Istambul, Turquia, e Guaxupé, sul de Minas, Brasil. Lugares tão distantes, meninos tão parecidos, circunstâncias e sentimentos tão próximos!
Essa busca do tempo perdido reavivou-se hoje com outra madeleine, que foi uma troca de e-mails com uma sobrinha da minha avó materna, a quem sempre considerei como prima em primeiro grau, já que também somos quase da mesma idade. Apesar disso, convivemos pouco, pois sempre moramos em cidades diferentes e só nos encontrávamos esporadicamente.
Retomamos o contato pela internet e ela, tendo visitado este blog, deixou nele um comentário carinhoso e me enviou e-mail cheio de recordações, entre as quais uma que me faz corar de vergonha (e de que juro não me lembrar): diz ela que vivia com as canelas roxas pelos pontapés que eu lhe dava, quando éramos pequenos.
Logo eu, que me achava um gentil infante!

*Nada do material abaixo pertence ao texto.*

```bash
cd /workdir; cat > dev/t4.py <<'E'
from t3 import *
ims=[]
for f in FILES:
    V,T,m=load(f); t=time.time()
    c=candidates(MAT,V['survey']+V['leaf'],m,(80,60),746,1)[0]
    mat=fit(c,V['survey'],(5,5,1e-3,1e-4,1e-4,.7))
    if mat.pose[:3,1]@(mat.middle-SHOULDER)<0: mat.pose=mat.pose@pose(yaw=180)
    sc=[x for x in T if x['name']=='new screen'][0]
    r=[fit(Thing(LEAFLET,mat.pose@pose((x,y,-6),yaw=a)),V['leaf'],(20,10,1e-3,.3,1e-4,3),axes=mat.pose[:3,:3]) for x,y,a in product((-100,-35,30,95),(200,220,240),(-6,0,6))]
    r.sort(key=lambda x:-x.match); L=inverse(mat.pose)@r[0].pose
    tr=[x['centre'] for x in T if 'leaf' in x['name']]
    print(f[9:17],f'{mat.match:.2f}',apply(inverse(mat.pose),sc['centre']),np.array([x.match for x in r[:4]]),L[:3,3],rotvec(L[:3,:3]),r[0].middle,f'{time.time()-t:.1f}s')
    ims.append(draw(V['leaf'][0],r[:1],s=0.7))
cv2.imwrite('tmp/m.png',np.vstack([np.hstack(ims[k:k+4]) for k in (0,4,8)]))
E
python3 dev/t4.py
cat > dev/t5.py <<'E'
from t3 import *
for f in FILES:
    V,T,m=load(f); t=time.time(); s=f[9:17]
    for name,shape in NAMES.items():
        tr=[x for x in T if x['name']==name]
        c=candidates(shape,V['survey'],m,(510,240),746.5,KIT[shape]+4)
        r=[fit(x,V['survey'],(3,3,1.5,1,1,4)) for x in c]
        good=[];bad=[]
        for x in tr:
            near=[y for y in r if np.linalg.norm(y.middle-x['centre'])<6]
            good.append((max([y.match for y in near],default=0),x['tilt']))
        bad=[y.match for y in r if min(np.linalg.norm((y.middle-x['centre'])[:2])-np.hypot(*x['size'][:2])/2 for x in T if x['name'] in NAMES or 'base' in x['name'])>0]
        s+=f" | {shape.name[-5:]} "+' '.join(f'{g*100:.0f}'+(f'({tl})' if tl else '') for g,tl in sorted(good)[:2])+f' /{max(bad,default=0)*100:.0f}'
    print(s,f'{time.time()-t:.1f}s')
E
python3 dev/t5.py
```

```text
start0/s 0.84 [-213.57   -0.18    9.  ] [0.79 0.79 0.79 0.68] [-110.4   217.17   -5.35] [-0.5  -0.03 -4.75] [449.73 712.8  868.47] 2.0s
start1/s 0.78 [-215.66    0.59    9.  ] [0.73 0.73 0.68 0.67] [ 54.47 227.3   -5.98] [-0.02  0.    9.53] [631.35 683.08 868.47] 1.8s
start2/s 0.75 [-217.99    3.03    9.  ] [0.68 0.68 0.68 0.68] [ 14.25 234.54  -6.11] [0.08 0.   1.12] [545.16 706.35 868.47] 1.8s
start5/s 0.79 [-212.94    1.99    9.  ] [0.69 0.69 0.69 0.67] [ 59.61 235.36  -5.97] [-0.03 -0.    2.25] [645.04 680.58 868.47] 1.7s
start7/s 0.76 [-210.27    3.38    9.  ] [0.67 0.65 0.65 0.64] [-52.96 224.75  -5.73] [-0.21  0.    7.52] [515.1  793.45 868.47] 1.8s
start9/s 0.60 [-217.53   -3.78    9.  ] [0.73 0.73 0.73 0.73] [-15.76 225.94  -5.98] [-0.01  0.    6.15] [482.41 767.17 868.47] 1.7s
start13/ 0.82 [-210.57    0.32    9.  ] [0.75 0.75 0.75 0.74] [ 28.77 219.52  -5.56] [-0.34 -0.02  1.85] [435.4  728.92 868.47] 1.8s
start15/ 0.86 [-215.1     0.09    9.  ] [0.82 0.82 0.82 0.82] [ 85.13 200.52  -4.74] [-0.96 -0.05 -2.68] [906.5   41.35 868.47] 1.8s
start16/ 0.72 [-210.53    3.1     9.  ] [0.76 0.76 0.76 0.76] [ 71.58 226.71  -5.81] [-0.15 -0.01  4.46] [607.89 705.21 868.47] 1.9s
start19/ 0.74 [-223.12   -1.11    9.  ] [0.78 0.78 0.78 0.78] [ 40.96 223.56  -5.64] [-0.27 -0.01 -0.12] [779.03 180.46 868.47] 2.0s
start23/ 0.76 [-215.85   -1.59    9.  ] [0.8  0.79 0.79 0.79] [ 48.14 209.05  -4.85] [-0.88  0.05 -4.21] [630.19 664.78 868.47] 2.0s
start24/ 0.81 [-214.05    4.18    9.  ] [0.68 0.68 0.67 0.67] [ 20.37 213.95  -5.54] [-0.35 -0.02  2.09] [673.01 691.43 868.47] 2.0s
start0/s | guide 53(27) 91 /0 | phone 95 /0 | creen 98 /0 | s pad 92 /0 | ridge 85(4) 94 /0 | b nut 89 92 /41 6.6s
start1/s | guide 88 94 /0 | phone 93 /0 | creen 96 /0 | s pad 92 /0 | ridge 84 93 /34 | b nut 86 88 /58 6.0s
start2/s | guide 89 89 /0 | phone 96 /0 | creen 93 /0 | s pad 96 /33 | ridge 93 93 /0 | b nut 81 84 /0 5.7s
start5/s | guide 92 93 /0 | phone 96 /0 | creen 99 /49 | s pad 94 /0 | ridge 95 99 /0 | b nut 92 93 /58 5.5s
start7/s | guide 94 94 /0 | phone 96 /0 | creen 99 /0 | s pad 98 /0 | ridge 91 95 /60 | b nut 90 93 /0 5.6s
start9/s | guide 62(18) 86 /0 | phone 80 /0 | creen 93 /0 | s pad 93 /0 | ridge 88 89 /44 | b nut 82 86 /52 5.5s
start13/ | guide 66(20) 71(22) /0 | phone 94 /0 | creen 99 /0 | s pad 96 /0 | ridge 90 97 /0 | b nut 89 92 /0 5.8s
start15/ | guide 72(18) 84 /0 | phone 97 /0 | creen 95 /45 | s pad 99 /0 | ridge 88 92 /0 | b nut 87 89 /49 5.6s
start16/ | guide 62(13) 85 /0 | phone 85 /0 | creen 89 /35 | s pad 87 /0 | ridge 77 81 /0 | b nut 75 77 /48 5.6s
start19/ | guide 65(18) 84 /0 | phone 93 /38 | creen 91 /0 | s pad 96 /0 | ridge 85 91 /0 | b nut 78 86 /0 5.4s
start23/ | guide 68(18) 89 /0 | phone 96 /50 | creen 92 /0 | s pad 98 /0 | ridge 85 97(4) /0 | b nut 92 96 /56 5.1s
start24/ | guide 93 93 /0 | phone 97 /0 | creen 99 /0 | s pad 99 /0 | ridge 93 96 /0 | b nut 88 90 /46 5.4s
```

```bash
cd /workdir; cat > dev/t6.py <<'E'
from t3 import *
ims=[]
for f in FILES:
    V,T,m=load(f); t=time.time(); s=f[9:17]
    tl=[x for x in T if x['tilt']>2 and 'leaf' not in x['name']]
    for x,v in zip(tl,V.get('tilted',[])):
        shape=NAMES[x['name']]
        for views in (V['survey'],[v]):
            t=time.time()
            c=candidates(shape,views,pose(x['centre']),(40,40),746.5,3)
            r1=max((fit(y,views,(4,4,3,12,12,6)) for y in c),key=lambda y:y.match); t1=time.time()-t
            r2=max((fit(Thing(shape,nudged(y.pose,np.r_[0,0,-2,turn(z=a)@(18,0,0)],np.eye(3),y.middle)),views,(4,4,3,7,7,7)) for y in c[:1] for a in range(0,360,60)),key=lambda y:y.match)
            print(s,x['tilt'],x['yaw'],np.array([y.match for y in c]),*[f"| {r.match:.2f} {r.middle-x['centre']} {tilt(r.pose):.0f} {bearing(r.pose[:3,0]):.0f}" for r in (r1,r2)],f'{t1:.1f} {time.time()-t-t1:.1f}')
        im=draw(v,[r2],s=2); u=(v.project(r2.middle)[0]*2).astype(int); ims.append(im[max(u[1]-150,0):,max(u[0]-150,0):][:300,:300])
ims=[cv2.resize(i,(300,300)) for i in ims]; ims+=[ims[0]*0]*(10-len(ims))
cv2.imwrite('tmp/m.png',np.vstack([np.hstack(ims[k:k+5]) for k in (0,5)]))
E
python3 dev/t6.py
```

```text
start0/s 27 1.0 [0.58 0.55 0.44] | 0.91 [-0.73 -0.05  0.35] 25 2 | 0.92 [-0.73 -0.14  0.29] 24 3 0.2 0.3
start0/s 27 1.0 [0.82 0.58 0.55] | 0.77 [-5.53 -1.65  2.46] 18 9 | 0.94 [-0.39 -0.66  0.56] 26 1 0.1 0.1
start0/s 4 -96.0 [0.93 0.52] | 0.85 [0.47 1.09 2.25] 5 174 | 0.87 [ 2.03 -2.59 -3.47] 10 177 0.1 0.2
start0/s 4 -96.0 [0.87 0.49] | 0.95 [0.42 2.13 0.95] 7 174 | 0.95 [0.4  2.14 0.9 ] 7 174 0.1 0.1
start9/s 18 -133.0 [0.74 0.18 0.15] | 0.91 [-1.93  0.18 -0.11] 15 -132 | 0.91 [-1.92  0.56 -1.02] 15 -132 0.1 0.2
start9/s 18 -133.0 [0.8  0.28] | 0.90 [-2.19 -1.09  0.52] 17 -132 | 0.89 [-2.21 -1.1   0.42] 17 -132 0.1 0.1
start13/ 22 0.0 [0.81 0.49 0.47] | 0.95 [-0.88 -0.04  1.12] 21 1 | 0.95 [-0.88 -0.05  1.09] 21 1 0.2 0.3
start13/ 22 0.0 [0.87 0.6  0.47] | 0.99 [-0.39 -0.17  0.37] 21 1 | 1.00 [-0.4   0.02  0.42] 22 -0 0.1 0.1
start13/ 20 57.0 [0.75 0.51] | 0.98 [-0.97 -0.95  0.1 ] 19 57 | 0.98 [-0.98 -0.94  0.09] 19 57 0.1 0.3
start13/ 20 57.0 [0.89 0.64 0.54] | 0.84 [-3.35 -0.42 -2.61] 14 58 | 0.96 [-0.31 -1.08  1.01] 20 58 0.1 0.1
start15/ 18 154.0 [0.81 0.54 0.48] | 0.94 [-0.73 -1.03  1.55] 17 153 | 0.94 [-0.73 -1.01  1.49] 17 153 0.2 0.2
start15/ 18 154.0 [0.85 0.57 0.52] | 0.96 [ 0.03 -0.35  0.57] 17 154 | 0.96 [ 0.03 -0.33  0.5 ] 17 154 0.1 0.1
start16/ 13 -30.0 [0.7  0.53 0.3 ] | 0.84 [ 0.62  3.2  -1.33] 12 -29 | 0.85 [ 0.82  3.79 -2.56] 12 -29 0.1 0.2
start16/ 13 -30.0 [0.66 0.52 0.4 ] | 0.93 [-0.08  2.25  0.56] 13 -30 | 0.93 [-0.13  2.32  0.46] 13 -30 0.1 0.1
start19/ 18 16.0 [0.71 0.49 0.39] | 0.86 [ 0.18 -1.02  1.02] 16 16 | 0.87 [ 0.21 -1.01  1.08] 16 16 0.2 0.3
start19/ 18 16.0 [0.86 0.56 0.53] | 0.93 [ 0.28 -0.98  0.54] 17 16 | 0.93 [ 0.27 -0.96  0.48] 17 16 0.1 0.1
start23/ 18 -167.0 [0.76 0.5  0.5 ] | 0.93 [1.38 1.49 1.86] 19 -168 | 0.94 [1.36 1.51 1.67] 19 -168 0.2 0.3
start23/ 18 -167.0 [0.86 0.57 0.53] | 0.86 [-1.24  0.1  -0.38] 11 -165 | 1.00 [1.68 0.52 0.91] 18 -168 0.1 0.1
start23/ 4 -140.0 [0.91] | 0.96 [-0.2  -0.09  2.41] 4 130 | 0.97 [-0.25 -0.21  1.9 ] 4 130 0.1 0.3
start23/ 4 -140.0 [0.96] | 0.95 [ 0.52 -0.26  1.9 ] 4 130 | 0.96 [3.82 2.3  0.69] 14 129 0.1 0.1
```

Muito dessa impressão (que parece agora ser falsa) de menino bem comportado e circunspecto, que também me unia ao pequeno Orhan de Istambul, decorre de uma mania da minha avó materna, Dona Gessy, que adorava me empetecar com uns terninhos de linho engomado (pobre de mim), com monogramas por ela mesma bordados com todo o capricho no bolso, e me levar consigo nas visitas às amigas.
As madames ficavam a conversar, tomar chá, comer bolinhos e jogar baralho por longas horas, enquanto eu ─ para orgulho da vovó ─ mantinha um comportamento impecável, de um verdadeiro rapazinho e cavalheiro, sem tocar em nada que pudesse ser quebrado. Mergulhava então em mim mesmo, e minha imaginação campeava livre, inventando coisas e brincadeiras íntimas, para passar o tempo e fugir da chatice.
De vez em quando, ou ao nos despedirmos para ir embora, algumas das madames me derramavam elogios, me apertavam as bochechas ou me enchiam de beijos molhados e piniquentos, que me deixavam a cara lambuzada e marcada de batom.
Talvez depois descontasse tudo isso nas canelas da pobre prima.